For you to understand the pathology of LGBT, I should tell you (or, rather, remind you, since I did explain this on this very site just over five years ago) my technique for preparing loquats. The most important point is that, for ice-cream and jam, I don’t skin them. In preparing ice-cream, my Vitamix zaps the skin without missing a beat; in jam-making, the skin enhances both the flavour and the texture. My technique for ‘filleting’ the fruit is to hold a loquat between the thumb and forefinger of my left hand, with the stalk facing up. I then place the thumb of my right hand on the calyx (the opposite end from the stalk), and push that thumb up through the centre of the fruit; almost as if by magic, the seeds, the membrane and the calyx all emerge cleanly from the stalk end of the fruit.

To clean 5 kilo of fruit, repeat this process about 200 times. You will end up with 5 kilo of very juicy, succulent fruit, a large bowl of innards and calyces, 2 litres of smooth, shiny seeds, and, of course, LGBT, which manifests as two separate conditions.

The first, and more immediate, condition is a fairly acute pain deep under the right thumbnail. I eventually decided this must be caused by tiny pieces of grit, twig and plant fibre that I had repeatedly pushed deeper and deeper under my thumbnail. I spent much of the next day with a nailbrush and a manicure set, trying, with limited success, to dislodge the more stubborn flecks of detritus. I am happy to report that, over the course of four or five days, the matter has decomposed sufficiently to no longer be an irritant.

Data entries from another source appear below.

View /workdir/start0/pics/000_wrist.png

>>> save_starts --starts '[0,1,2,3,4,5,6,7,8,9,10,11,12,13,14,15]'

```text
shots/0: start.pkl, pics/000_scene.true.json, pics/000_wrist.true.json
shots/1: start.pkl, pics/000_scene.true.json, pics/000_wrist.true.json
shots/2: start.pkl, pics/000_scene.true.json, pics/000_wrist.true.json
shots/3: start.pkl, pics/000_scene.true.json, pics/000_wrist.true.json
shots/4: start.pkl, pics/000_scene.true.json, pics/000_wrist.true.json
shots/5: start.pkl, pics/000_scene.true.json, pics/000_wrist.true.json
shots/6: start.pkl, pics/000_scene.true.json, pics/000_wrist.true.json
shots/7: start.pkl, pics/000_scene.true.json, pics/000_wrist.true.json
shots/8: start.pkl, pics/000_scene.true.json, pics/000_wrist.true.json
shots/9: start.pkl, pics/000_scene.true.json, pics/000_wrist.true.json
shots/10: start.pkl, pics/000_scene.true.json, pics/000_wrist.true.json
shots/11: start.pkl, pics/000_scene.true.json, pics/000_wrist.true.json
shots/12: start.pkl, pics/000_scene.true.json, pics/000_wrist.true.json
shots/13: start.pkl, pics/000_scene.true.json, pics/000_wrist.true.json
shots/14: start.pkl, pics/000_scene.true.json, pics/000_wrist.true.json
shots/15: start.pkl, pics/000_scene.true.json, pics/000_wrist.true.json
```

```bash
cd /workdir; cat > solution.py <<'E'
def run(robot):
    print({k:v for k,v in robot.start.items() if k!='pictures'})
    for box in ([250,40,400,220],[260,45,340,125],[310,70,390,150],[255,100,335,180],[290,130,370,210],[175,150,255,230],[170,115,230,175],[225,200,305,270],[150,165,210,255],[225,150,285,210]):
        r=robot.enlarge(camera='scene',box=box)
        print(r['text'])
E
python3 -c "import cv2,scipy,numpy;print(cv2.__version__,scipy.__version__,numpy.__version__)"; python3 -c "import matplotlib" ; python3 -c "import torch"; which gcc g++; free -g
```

The second condition I was vaguely conscious of by the end of the day, but only became fully aware of when, on Shabbat, I shook the hands of one or two shul members who have what we used to call a manly grip. This condition is thumbsprain – a word I am particularly pleased with for its five consecutive consonants. Incidentally, and coincidentally, the word in English with the greatest number of consecutive consonants (eight) is also a medical condition: congenital aganglionosis of the gut goes by the name of Hirschsprung’s disease. (Some people will claim that aspartyltryptophan – the dipeptide formed from the amino acids aspartic acid and tryptophan – has nine consecutive consonants, but the two y’s are both actually vowels in that word.

Eight days later, my thumb is now fully recovered, and I know that the jam, the ice-cream and the liqueur will more than compensate for the temporary incapacity. Even if our art is only culinary, we artists must, it appears, be prepared to suffer for it.